Deux séries de normes doivent être
relevées :
- En premier
lieu, les règles tirées du droit communautaire original ou dérivé.
Ainsi, la Cour de Justice des
Communautés européennes a précisé dans quatre arrêts rendus en 1999
la portée de la liberté d'établissement à l'égard de certains
aspects de la situation fiscale des entreprises multinationales (CJCE
29 avril 1999, aff. C-311-97 Royal Bank of Scotland ; 8 juillet 1999,
aff. C-254/97, Société Baxter ; 21 septembre 1999, aff. C-307/97
Compagnie Saint Gobain ; 18 novembre 1999, aff. C-200/98 XAB-YAB).
Par ailleurs, un arrêt récent en date du 16 mai 2000 (aff. C-87/99
Patrick Zurstrassen et Administration fiscale des contributions directes)

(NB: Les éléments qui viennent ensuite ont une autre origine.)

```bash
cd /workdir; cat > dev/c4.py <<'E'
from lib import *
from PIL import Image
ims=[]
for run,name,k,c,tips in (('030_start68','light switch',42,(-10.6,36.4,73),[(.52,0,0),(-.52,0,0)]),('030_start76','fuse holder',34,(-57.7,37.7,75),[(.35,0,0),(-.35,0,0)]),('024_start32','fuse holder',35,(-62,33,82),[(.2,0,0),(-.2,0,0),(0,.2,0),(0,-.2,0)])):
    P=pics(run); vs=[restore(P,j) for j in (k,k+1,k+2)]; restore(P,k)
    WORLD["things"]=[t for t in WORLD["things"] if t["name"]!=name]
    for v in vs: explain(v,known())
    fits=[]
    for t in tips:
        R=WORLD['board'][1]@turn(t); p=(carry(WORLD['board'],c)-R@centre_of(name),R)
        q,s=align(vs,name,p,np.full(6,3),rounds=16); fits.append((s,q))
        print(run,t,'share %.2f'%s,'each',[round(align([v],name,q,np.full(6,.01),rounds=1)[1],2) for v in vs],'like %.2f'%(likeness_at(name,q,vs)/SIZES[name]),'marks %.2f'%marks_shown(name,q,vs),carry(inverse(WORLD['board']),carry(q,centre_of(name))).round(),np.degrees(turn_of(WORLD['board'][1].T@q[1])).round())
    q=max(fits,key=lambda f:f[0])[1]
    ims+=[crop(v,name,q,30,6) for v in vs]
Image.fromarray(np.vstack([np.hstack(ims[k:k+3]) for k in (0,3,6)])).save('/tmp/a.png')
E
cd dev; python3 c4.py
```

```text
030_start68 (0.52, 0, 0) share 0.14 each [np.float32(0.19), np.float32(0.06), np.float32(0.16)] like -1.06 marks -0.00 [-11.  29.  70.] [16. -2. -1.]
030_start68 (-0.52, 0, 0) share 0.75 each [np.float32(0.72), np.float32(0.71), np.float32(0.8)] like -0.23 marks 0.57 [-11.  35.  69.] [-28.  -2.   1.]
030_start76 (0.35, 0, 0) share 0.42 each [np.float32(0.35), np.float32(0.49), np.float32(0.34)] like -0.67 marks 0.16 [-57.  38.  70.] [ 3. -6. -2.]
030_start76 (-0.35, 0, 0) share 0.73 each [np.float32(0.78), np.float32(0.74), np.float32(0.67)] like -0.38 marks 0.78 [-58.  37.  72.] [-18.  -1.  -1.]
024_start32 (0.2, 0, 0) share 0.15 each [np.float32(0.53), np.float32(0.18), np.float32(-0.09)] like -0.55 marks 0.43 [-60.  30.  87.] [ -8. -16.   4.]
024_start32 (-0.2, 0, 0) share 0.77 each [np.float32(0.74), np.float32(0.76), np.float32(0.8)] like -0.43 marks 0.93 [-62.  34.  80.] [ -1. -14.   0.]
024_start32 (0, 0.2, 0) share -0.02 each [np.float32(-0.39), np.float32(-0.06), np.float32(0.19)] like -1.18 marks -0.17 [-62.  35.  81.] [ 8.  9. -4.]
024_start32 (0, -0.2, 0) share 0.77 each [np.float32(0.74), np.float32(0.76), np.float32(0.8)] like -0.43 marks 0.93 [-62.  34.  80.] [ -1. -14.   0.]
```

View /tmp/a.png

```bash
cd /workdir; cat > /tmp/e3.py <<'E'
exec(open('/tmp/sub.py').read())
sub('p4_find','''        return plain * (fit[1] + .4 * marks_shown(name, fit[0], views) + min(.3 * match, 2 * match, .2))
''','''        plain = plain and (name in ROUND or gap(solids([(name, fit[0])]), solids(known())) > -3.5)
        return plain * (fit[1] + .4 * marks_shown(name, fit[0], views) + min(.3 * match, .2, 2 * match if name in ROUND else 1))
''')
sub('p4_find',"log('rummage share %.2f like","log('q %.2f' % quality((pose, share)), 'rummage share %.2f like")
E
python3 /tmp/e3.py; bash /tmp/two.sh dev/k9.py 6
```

a jeté les bases d'une solution qui devrait avoir des incidences
notables en droit fiscal français en limitant l'imposition séparée
des conjoints.
- En second
lieu, la convention européenne de Sauvegarde des Droits de l'Homme et
des Libertés Fondamentales (CEDH du 4 novembre 1950, entrée en vigueur
le 3 septembre 1953) qui a été ratifiée par la France en vertu de la
loi du 31 décembre 1973.
Elle est très souvent invoquée par les
contribuables devant les juges de l'impôt. Il convient de noter
cependant une limite : le juge administratif de l'impôt considère que
les dispositions de l'article 6-1 de la convention ne sont pas
applicables en matière fiscale : en effet, selon le Conseil d'Etat,
" le juge de l'impôt ne statue pas en matière pénale et ne
tranche pas de contestations sur les droits et obligations de caractère
civil " (CE 2 juin 1989, req. n°62-979).
Outre l'article 6-1 de la convention sur
le droit au procès équitable, il pourrait être fait application de
l'article 1er du premier protocole additionnel au terme duquel : "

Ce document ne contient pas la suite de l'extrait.